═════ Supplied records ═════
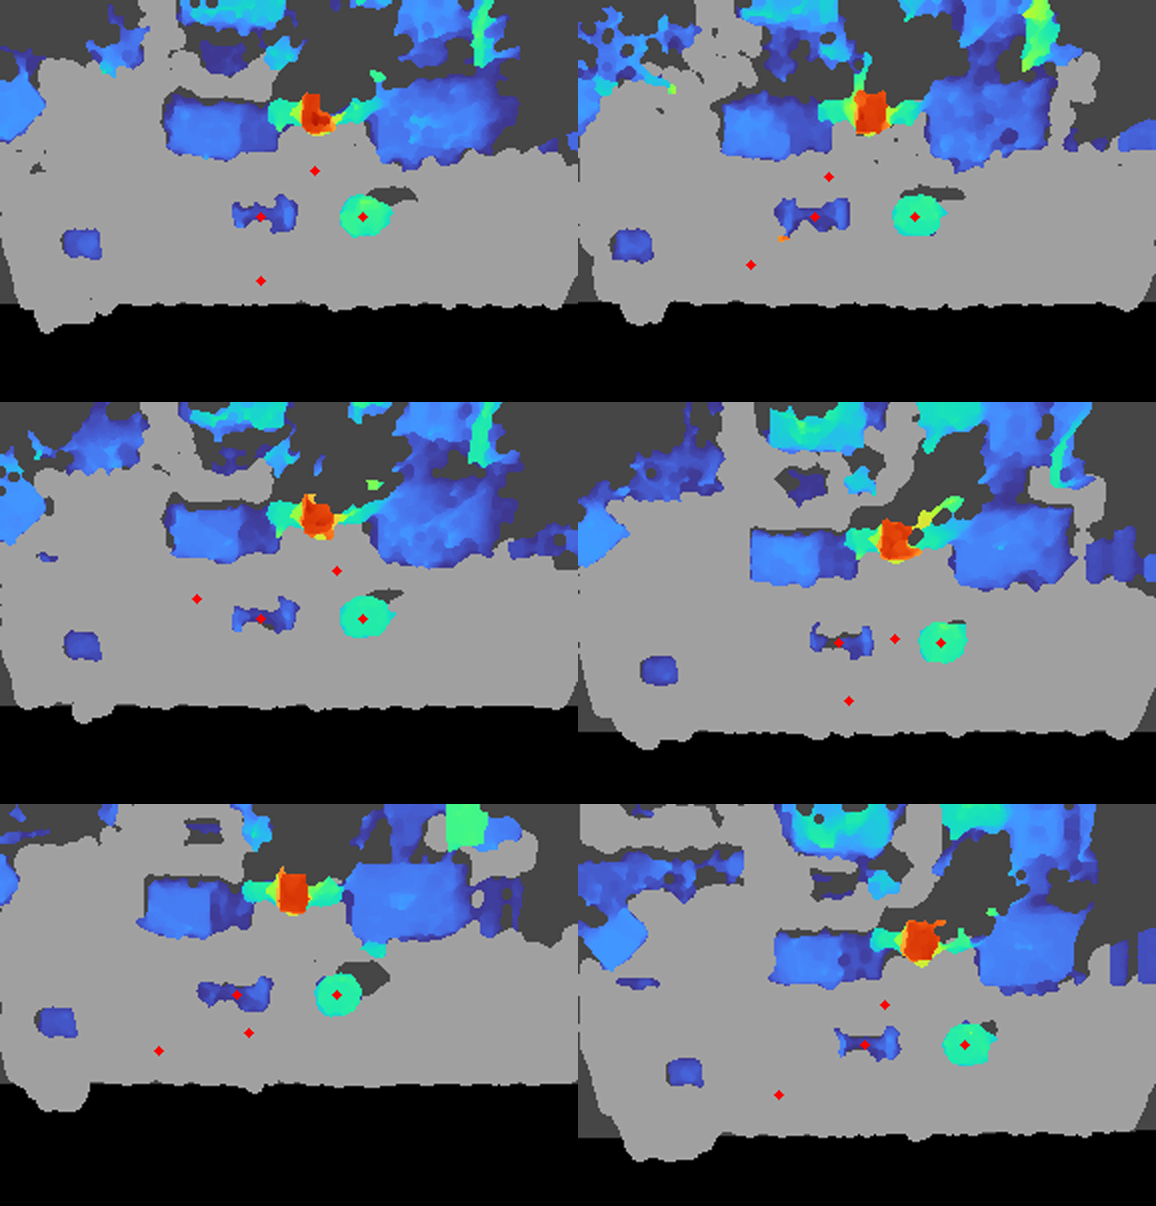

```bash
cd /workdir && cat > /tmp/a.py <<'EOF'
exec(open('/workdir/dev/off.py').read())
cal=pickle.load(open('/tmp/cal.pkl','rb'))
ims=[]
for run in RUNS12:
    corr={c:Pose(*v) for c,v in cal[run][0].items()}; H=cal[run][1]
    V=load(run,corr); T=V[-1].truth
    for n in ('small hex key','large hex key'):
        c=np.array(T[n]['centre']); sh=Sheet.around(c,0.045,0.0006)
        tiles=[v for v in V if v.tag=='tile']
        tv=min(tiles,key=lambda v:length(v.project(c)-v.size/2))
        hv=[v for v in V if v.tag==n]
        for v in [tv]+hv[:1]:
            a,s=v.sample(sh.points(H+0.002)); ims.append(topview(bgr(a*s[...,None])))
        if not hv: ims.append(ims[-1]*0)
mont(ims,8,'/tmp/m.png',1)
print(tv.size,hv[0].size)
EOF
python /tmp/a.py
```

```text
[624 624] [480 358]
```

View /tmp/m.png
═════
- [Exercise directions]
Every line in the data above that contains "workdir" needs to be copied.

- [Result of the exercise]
cd /workdir && cat > /tmp/a.py <<'EOF'
exec(open('/workdir/dev/off.py').read())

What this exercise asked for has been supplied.